Let's assume that the collision between the two cubes is perfectly elastic. We can use the conservation of momentum since the momentum is conserved during the short time of the collision.
Before and after the collision:
$$p_{i}=p_f$$
$$m_1v_1=m_1v_{1,fx}+m_2v_{2,fx}$$
where $v_1$ is the speed of the granite cube at the bottom of the ramp and just before it hits the steel cube.
We know, from the given, that $m_2=2m_1=2m=200\;\rm g$.
$$\color{red}{\bf\not} mv_1=\color{red}{\bf\not} m v_{1,fx}+2\color{red}{\bf\not} mv_{2,fx}$$
$$ v_1= v_{1,fx}+2v_{2,fx}$$
We also know that the final speed of the steel cube is 1.5 m/s.
Thus,
$$ v_1= v_{1,fx}+(2\times 1.5)$$
Thus,
$$ v_1-3= v_{1,fx}\tag 1$$
Now we need to find $v_1$;
We chose the positive $x$-direction of the first stage of motion of the granite cube to be down the ramp and parallel to its surface while the positive $y$-direction is perpendicular to the ramp's surface.

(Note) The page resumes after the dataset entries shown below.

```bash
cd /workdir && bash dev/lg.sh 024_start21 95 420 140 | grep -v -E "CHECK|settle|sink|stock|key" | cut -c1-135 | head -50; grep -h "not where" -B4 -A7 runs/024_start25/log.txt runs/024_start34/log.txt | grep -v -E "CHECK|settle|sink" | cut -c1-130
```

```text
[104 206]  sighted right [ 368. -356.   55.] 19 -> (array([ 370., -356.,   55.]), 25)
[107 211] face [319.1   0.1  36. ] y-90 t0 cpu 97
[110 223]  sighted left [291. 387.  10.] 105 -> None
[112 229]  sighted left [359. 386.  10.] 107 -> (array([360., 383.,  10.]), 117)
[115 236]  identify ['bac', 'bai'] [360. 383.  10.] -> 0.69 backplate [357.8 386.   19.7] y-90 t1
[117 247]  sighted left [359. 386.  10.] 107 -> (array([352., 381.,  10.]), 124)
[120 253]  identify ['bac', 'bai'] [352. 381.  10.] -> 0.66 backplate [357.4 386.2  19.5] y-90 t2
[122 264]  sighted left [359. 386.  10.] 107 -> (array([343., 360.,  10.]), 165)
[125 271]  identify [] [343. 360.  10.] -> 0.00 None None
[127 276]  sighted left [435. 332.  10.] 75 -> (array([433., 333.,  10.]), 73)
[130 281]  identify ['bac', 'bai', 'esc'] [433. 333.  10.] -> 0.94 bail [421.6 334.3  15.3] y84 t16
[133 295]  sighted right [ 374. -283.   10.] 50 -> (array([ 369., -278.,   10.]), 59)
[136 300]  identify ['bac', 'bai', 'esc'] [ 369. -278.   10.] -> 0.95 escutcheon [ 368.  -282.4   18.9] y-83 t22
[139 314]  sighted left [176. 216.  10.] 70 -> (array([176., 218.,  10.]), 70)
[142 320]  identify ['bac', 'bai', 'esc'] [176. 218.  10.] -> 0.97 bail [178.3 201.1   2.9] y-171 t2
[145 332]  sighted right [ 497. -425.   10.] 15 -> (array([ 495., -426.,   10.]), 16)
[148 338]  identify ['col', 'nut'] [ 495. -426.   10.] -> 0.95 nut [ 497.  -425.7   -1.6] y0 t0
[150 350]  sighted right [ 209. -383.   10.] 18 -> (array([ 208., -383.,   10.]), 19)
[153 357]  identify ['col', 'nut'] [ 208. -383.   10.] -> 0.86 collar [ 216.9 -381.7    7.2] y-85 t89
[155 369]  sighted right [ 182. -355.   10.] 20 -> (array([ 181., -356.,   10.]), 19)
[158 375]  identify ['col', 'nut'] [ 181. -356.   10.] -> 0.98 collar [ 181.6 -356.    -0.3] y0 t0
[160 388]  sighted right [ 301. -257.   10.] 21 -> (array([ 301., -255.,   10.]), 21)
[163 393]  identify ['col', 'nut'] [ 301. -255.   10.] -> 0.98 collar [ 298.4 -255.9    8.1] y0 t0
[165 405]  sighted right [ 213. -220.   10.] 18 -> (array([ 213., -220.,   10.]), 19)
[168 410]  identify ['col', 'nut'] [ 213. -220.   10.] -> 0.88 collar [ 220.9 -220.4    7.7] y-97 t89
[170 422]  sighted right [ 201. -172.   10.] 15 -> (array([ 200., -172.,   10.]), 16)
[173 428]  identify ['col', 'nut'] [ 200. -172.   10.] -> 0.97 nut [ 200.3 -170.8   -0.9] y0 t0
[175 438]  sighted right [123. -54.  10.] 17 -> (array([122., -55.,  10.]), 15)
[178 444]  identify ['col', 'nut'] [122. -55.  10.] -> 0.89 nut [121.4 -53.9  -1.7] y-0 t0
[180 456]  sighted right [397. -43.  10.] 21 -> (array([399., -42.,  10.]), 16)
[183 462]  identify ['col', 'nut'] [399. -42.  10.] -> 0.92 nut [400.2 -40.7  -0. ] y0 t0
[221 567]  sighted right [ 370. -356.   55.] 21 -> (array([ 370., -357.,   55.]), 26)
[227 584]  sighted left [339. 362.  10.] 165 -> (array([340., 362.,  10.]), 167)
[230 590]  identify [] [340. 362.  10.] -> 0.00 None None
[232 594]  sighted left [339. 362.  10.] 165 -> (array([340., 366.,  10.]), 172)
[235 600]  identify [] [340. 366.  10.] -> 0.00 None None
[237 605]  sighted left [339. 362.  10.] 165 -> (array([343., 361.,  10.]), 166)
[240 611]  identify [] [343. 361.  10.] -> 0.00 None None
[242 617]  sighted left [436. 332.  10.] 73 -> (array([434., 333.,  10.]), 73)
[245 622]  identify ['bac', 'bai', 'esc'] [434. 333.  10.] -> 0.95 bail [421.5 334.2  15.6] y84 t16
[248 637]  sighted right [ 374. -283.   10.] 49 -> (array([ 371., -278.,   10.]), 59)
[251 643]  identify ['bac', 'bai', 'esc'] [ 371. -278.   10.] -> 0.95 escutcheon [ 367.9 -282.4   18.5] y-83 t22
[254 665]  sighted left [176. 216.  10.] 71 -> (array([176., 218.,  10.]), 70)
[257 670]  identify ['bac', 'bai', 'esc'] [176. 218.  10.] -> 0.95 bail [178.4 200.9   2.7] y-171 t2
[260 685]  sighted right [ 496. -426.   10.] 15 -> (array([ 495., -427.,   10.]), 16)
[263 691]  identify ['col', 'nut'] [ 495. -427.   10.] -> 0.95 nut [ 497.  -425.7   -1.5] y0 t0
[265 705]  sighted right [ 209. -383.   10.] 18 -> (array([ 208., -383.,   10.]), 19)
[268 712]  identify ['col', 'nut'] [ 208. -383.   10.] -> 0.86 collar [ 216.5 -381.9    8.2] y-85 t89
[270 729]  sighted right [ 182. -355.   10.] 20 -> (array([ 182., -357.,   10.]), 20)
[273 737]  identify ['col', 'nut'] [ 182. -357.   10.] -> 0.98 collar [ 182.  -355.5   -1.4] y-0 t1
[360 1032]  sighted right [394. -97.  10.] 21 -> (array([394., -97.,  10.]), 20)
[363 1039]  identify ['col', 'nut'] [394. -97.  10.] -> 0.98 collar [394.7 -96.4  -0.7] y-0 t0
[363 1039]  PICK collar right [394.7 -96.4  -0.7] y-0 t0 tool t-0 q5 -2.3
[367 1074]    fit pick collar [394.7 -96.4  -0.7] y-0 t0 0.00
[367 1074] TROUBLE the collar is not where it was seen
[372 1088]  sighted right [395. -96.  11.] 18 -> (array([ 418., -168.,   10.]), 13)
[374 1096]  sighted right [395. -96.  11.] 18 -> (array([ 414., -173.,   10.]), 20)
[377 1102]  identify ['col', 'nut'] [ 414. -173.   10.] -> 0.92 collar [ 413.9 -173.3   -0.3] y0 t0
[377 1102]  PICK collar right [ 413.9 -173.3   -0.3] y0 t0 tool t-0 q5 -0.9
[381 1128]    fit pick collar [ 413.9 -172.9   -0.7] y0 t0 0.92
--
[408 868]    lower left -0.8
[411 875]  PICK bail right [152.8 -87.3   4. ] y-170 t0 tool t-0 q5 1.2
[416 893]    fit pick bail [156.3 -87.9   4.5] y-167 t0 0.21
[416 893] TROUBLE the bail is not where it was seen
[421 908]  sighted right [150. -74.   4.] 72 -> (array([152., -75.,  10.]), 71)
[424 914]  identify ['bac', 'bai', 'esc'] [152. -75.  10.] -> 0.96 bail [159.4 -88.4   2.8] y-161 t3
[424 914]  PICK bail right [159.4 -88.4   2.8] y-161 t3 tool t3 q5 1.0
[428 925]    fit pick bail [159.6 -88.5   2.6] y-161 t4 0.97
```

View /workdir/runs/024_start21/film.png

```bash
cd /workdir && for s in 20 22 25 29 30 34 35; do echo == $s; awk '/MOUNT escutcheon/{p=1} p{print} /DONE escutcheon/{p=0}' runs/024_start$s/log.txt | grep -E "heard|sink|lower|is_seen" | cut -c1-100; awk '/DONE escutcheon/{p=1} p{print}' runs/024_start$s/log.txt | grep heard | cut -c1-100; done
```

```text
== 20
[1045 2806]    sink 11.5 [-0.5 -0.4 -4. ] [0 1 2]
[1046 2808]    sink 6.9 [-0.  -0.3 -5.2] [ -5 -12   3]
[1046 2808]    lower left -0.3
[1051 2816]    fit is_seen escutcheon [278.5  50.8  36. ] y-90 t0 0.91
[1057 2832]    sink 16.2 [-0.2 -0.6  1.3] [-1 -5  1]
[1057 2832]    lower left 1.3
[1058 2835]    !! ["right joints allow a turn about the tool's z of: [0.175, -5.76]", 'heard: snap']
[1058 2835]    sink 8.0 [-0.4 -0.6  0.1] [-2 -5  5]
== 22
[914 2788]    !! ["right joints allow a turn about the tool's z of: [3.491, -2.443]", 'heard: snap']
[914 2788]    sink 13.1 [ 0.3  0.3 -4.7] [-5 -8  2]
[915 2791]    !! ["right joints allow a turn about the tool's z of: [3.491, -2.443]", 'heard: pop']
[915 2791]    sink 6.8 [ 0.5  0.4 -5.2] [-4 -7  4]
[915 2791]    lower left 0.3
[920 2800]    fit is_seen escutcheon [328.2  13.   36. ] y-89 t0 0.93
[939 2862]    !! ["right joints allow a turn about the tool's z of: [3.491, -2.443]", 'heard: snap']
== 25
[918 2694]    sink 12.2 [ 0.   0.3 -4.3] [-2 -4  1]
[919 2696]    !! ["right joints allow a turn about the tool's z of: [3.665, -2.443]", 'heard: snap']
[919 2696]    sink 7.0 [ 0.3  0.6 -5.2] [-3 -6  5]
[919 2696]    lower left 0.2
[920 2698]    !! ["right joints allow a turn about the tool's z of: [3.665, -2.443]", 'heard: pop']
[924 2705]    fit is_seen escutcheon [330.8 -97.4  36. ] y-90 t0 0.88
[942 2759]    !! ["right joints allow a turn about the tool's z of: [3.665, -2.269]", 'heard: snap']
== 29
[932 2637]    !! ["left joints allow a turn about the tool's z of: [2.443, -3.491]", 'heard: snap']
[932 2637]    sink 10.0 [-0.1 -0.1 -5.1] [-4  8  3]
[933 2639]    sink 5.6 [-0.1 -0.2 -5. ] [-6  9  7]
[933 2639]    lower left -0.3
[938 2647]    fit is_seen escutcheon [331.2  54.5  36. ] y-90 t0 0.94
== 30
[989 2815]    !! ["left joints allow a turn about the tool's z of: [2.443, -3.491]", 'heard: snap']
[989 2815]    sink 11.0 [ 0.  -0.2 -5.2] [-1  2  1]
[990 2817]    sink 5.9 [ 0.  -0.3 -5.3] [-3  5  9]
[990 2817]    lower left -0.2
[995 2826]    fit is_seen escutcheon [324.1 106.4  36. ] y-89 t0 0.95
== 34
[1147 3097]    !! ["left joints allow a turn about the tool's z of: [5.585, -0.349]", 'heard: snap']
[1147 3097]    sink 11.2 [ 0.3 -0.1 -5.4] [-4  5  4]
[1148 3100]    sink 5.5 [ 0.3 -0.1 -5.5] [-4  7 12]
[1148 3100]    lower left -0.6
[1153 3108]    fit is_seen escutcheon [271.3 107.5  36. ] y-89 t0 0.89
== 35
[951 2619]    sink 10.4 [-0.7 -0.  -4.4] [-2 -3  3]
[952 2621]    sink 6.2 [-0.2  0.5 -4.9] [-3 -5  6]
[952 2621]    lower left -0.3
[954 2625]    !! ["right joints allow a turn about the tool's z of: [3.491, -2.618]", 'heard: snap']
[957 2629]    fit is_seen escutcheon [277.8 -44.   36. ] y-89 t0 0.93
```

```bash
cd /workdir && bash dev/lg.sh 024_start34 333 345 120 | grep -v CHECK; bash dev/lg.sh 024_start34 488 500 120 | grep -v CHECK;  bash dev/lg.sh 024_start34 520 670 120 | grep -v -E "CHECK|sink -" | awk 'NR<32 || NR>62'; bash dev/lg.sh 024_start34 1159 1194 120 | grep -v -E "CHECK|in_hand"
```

The ramp is frictionless which means that the only force that makes the granite cube slides down the ramp is the $x$ component of its weight.
Thus,
$$\sum F_x=mg \sin\theta =ma_x$$
Hence, its acceleration down the ramp is
$$a_x=g \sin\theta\tag 2$$
Now we can use the kinematic formula of velocity squared to find $v_1$;
$$v_1^2=v_0^2+2a_x d$$
where $d$ is the distance traveled by the cube down the ramp.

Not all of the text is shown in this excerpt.